Был четвертый день освобождения». (Списываю с листка, вложенного в тетрадь.)«Сегодня на экране увидела кусочек русской северной заснеженной зимы и самовары, и потянуло ущербной тоской. В эту зиму снега здесь было так мало.
Здесь подступает весна, а кое-где еще не осыпались прошлогодние листья. Долгая осень переходит в весну, почти минуя зиму.
Так жить буднично, однообразно, с вялыми пробуждениями от осени к весне.
А у нас каждый сезон резко обозначен, и с каждым сезоном начинаешь наново жить. 6 апреля 1945 г.» (тетрадь)
Может, оттого, что шла война, в душе все еще была готовность к испытаниям, а я выпадала из гущи войны и озиралась, смогу ли обрести совсем новое наполнение жизнью, другое напряжение души.

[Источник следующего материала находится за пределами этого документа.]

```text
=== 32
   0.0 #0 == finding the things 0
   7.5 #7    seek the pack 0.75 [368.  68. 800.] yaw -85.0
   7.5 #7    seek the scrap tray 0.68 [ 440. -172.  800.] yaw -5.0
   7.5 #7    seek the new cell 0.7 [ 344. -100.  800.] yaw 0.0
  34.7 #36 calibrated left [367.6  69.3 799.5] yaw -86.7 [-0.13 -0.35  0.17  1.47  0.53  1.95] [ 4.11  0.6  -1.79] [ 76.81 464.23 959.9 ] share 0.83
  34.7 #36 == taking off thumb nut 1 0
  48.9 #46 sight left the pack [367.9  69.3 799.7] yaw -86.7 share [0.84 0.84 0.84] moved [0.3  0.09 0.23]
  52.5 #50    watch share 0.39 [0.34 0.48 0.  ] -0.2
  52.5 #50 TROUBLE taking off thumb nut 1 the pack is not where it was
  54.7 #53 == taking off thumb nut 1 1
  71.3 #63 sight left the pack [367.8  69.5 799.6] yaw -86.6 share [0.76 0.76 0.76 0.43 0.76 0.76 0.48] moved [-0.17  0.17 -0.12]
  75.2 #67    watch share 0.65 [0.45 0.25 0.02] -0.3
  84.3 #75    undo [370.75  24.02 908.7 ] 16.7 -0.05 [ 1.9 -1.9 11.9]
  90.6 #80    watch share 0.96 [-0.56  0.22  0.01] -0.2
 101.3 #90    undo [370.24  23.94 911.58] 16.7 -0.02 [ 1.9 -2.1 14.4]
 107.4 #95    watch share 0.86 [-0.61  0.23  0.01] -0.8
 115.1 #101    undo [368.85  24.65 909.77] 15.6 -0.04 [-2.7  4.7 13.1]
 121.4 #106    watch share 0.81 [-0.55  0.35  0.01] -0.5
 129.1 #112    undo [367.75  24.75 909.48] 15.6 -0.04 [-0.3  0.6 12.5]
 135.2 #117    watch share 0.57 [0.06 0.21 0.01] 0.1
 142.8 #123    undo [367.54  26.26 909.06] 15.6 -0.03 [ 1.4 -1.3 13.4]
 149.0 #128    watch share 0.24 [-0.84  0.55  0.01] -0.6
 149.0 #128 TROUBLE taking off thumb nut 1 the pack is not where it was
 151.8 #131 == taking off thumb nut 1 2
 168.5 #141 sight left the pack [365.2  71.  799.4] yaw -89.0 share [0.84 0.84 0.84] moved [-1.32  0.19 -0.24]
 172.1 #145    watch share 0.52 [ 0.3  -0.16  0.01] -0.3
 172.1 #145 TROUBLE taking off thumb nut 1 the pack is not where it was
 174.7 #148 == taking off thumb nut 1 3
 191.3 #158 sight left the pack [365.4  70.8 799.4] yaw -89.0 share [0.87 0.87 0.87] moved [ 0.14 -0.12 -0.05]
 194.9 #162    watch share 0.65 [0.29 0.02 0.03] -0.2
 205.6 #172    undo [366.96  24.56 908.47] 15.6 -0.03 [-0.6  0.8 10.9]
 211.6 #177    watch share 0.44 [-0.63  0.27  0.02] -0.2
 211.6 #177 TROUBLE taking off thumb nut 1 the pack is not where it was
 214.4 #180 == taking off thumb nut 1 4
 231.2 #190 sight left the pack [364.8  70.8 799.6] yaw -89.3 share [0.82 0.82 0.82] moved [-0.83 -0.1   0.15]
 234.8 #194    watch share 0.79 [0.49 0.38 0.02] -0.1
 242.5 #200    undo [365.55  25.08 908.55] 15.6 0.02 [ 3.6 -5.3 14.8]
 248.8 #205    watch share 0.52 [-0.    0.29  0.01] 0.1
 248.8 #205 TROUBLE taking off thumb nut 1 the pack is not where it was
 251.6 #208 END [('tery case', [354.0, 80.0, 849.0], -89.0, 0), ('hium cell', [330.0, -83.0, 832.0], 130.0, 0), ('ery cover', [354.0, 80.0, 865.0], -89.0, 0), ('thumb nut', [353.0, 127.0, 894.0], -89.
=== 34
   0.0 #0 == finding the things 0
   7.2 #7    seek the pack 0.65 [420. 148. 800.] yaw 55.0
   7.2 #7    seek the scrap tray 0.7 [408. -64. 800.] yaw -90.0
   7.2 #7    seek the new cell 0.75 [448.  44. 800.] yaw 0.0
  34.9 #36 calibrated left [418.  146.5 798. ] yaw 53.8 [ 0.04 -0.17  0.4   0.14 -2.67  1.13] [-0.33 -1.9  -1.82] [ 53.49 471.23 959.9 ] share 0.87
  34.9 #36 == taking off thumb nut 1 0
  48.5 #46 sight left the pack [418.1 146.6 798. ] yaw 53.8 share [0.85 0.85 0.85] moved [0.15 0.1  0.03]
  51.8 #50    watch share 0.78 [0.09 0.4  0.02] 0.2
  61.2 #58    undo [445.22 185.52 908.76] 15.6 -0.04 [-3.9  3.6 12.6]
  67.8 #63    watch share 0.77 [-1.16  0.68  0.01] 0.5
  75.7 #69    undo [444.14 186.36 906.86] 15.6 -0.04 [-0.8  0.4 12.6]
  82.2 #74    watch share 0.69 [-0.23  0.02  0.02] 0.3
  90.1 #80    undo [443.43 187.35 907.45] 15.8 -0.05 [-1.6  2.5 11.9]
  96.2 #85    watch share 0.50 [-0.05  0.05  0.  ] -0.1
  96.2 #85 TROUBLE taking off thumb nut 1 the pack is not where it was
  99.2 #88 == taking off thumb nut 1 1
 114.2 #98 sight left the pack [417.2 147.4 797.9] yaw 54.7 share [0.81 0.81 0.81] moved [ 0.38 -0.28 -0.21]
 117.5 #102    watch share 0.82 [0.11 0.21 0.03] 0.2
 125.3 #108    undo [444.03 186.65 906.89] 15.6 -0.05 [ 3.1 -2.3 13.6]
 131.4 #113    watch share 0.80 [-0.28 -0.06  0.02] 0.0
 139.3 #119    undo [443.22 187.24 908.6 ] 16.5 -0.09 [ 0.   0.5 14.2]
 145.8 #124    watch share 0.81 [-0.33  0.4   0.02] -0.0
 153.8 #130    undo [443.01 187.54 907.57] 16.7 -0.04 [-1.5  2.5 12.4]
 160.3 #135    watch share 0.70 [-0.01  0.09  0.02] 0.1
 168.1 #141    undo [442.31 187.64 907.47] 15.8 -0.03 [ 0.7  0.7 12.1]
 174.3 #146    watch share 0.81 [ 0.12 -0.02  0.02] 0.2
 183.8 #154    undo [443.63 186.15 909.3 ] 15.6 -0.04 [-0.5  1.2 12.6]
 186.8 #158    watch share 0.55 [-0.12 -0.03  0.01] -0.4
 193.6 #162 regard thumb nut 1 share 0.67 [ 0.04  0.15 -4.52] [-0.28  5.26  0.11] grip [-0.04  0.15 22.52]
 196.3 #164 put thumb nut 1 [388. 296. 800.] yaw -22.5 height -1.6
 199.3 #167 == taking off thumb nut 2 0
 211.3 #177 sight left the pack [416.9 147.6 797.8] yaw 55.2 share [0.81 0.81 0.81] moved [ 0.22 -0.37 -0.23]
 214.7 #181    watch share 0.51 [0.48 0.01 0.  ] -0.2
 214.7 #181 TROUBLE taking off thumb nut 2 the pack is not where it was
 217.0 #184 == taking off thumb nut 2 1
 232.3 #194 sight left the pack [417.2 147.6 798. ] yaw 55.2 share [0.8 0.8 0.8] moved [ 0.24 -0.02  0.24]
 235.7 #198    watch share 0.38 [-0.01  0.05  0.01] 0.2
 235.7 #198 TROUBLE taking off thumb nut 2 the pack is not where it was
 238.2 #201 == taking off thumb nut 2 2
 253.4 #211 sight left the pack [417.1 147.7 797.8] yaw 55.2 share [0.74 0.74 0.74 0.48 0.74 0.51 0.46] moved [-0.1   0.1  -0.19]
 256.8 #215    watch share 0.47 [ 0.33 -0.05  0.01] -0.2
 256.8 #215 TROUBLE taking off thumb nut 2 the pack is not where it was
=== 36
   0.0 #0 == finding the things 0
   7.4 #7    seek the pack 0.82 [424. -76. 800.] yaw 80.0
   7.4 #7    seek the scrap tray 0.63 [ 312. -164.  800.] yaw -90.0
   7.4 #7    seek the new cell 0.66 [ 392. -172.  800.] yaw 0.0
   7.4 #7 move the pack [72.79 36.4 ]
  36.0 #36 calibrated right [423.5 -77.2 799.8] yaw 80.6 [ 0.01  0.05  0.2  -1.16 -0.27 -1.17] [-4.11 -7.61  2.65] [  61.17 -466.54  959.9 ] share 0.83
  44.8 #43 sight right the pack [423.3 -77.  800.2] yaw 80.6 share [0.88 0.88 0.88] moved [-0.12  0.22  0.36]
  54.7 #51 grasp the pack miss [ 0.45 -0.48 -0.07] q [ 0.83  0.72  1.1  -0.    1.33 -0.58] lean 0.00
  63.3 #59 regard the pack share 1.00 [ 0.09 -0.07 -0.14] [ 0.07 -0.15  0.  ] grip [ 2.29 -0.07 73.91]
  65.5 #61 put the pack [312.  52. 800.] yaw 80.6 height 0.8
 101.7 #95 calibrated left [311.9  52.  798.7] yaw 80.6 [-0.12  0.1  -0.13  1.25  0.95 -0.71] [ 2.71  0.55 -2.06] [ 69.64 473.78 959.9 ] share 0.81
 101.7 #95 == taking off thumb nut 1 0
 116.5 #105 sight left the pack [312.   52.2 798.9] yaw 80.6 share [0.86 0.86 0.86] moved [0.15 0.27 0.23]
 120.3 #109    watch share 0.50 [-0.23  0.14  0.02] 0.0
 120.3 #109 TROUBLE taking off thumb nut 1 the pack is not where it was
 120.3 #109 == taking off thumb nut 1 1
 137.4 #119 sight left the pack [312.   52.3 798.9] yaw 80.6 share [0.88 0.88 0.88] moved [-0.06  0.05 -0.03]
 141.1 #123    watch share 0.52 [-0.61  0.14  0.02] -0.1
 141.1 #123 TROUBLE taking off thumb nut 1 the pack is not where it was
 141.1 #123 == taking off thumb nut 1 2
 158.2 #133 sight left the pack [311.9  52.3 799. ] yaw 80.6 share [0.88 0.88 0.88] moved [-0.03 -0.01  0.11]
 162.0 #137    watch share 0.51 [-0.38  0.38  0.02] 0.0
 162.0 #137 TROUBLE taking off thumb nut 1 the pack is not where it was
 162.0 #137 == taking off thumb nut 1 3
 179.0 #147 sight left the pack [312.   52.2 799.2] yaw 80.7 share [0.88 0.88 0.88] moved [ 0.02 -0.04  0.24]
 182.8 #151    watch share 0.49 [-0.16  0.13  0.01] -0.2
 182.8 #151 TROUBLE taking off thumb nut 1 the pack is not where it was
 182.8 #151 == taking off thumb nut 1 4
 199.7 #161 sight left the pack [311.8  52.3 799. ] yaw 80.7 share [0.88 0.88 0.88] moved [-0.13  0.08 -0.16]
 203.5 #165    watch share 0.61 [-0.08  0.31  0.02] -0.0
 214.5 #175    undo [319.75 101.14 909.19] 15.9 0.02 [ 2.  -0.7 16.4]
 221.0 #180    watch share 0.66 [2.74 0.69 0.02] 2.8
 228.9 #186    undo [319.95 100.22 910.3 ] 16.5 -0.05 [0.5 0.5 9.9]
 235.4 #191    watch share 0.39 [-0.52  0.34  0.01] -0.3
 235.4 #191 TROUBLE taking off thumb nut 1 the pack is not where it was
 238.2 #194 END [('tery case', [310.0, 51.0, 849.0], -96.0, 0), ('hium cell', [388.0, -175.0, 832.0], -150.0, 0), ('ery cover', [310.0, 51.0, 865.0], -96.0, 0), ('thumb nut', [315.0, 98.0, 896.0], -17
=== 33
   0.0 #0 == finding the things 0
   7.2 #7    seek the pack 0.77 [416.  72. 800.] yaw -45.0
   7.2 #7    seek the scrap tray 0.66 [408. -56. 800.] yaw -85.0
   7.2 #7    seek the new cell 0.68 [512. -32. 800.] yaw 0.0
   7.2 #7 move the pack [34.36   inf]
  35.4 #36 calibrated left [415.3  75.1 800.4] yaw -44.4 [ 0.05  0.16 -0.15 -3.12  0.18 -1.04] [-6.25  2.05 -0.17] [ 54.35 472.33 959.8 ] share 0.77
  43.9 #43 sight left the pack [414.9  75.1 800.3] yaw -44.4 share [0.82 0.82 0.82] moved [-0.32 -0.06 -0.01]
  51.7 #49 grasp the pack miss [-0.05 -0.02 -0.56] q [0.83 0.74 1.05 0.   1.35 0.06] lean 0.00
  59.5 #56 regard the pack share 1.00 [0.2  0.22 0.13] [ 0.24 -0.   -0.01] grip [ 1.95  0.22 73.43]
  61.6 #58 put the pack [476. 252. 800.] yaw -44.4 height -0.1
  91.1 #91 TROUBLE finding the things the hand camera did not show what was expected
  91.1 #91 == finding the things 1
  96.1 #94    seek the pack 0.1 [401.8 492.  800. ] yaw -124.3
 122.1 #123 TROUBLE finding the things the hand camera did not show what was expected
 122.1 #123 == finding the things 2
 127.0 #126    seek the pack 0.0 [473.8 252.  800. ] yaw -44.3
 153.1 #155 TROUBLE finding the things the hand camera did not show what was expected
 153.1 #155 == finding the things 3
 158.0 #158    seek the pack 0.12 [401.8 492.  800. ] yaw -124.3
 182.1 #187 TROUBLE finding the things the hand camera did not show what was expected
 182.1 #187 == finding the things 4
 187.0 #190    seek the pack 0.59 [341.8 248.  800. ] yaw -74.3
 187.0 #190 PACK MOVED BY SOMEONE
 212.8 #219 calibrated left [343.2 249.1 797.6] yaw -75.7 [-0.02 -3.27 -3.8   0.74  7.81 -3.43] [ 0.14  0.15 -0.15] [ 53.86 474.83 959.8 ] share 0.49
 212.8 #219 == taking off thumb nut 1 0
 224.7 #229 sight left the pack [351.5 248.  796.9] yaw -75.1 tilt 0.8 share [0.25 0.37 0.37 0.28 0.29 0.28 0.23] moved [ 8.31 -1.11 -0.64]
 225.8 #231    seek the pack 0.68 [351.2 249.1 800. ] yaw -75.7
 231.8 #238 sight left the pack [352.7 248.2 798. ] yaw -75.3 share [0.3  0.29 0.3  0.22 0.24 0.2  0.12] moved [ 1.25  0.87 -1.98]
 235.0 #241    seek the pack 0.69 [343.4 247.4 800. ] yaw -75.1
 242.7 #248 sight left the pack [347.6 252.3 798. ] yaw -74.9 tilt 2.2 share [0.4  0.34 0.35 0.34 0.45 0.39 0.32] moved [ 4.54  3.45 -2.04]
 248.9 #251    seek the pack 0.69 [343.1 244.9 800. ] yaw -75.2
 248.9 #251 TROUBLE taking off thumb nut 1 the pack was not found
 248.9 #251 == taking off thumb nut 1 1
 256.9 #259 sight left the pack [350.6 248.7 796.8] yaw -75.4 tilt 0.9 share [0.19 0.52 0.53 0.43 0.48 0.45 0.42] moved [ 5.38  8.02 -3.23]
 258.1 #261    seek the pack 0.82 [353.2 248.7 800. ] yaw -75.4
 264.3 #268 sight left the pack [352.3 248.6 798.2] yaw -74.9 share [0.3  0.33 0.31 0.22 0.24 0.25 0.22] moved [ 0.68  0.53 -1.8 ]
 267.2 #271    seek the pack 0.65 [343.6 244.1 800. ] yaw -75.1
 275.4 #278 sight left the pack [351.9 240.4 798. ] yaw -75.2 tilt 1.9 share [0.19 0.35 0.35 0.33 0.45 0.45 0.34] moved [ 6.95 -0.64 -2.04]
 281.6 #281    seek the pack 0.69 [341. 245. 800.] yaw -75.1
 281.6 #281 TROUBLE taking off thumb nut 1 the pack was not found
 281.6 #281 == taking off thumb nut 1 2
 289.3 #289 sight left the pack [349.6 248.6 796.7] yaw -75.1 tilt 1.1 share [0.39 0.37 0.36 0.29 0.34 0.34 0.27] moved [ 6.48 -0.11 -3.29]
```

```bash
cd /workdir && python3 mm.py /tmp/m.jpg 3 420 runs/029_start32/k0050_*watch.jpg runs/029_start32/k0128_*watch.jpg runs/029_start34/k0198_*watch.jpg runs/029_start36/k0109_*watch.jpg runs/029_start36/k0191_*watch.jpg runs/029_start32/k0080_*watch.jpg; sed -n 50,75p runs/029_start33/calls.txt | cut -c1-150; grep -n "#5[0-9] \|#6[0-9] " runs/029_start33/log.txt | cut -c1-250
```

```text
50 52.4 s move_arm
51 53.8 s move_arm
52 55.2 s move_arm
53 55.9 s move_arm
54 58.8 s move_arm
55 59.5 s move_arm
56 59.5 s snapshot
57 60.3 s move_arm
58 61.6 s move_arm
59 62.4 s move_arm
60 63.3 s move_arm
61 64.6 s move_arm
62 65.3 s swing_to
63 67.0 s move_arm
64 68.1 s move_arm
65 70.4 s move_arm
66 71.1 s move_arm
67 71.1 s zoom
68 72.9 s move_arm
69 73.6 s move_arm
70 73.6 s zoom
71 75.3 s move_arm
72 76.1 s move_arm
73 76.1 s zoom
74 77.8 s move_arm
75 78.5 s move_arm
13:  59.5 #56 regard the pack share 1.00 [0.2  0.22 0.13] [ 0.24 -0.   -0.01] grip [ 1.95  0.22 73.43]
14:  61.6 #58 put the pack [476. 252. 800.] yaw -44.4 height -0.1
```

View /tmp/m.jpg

Однажды, это было под новый год, 1945-й, когда наша армия была переброшена из Прибалтики в Польшу и штаб стоял в Калушине – так назывался не то город, не то местечко, майор Ветров с глазу на глаз объявил мне, что отныне постарается выкраивать для меня «творческий день», потому что война близится к концу, мне предстоит вернуться учиться в Литературный институт совершенно дисквалифицированной. Он знал от меня, что я начинала до войны писать рассказы.